華道の起源 「花を摘んで手向ける」という行動は、現生人類であるホモ・サピエンスにおいては非常に古い事例が確認されています。 およそ1万2000年前とされるイスラエルの墓地遺跡にその痕跡があり、ミントやセージといった花々が添えられていました。

こうした精神性はホモ・サピエンス以前の人類にもあったと考えられており、正確な起源は不明であるものの、人間にとって「花を供える」という感覚が数万年単位の歴史を持つ証ともいえるでしょう。 これを華道の直接のルーツというのは難しいかもしれませんが、花を愛でるという人類普遍のメンタリティは注目に値します。 日本における華道の起源には仏教伝来が大きく関係しており、以下にその歴史を概観してみましょう。

仏教との関わり

日本へと仏教が公式に伝来したのは6世紀半ば頃のこととされています。 仏教では仏に花を手向ける「供花(くげ)」という作法があり、この文化が華道の発祥に大きく影響していると考えられています。

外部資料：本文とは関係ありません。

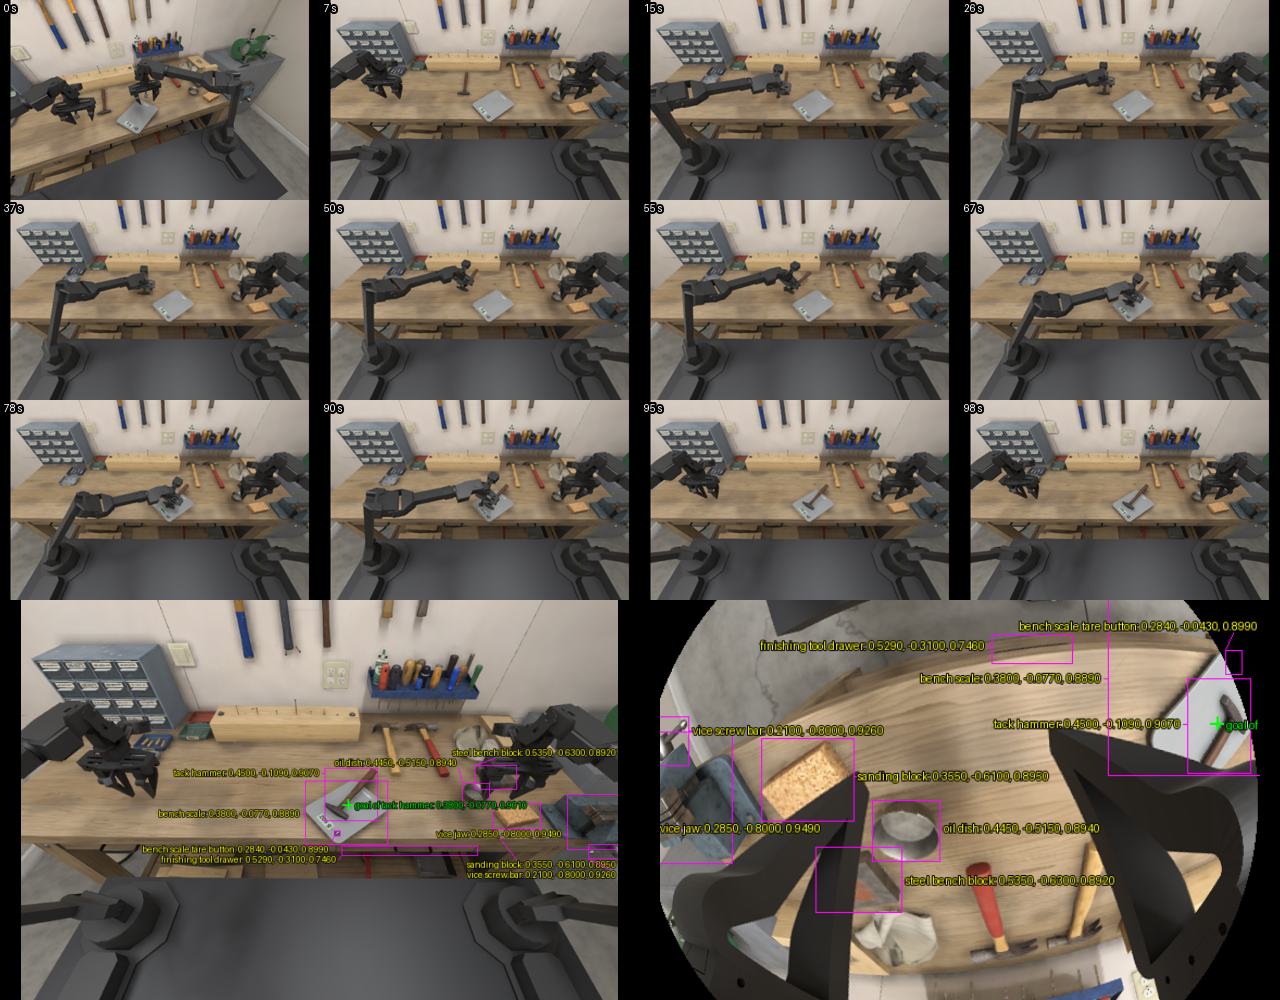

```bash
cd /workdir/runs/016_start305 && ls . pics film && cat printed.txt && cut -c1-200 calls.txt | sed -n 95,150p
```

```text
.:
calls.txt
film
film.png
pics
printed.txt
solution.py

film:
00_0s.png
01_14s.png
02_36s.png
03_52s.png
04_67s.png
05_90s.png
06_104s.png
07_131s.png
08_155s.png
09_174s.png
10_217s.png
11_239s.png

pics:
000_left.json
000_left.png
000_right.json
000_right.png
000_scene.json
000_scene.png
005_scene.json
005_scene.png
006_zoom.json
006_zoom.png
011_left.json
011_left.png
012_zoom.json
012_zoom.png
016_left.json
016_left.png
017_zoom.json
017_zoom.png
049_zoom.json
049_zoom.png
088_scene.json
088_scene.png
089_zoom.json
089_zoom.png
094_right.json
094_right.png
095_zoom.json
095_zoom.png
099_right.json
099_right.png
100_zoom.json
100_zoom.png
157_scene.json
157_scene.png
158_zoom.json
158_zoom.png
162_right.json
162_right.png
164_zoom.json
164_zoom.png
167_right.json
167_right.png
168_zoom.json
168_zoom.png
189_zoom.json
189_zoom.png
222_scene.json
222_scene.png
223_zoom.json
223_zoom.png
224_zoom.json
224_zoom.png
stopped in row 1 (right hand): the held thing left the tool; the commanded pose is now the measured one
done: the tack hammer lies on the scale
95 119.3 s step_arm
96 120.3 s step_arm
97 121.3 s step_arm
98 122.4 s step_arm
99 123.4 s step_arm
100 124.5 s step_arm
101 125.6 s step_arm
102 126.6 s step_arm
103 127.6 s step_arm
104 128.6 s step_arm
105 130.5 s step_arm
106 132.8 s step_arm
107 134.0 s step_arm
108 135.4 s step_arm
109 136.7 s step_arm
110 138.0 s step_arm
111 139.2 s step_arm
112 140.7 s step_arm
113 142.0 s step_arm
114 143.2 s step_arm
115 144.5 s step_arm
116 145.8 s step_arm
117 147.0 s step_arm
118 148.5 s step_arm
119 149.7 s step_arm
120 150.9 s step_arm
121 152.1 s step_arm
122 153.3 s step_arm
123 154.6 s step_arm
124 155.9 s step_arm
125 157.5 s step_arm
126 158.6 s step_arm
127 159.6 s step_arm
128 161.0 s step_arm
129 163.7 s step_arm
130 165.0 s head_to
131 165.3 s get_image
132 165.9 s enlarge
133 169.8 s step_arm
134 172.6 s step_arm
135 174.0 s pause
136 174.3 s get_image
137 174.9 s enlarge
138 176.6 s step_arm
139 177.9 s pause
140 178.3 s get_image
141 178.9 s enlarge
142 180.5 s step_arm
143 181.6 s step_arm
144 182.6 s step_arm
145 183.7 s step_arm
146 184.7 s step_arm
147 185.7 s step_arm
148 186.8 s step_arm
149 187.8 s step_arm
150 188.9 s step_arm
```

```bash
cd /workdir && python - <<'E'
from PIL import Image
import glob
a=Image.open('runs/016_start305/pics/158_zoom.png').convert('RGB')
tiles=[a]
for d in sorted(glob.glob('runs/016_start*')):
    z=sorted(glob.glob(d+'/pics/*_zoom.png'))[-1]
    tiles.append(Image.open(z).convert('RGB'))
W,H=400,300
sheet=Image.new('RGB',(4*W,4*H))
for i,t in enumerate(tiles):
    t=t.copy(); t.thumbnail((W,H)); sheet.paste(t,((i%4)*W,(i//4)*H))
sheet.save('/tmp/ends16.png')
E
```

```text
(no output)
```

また、後に神道と呼ばれる日本古来の神々を祀る信仰においても、樹木には神霊が宿るという観念がありました。 こうした基層信仰とあいまって、花を神仏に手向けるという風習は自然に受け入れられていったものと考えられています。

生け花の始まりは室町時代

生け花の始まりは室町時代 現在に伝わる生け花や華道の直接的な源流は、室町時代半ば頃に始まったとされています。 以下、その開祖ともいえる「池坊(いけのぼう)」について概説します。

華道の祖・池坊

華道の祖として最古の流派とされるのが京都の「池坊」です。 現在の京都市中京区にある紫雲山頂法寺、通称「六角堂」の僧侶によって行われた供花がその起源と伝わります。 六角堂の本尊である如意輪観音に花を供えていたのが池坊の僧侶で、その関わりが初めて文献で確認できるのは1462年(寛正3年)、室町時代の半ば頃です。

「専慶」という池坊の僧が金の水瓶に数十本の花を生けて洛中の評判になったことが記録され、1542年(天文11年)には「専応」が生け花の基礎理論書を著し、その技術を体系化しました。 池坊の名を盤石にしたのは三十一世家元の「初代・専好」で、豊臣秀吉にもその技を披露したことが知られています。「二代・専好」と共に、後述する「立花」という技法を発展・完成させていきました。 また華道の発展には室町時代に大成した「茶の湯」の流行も不可分な要素です。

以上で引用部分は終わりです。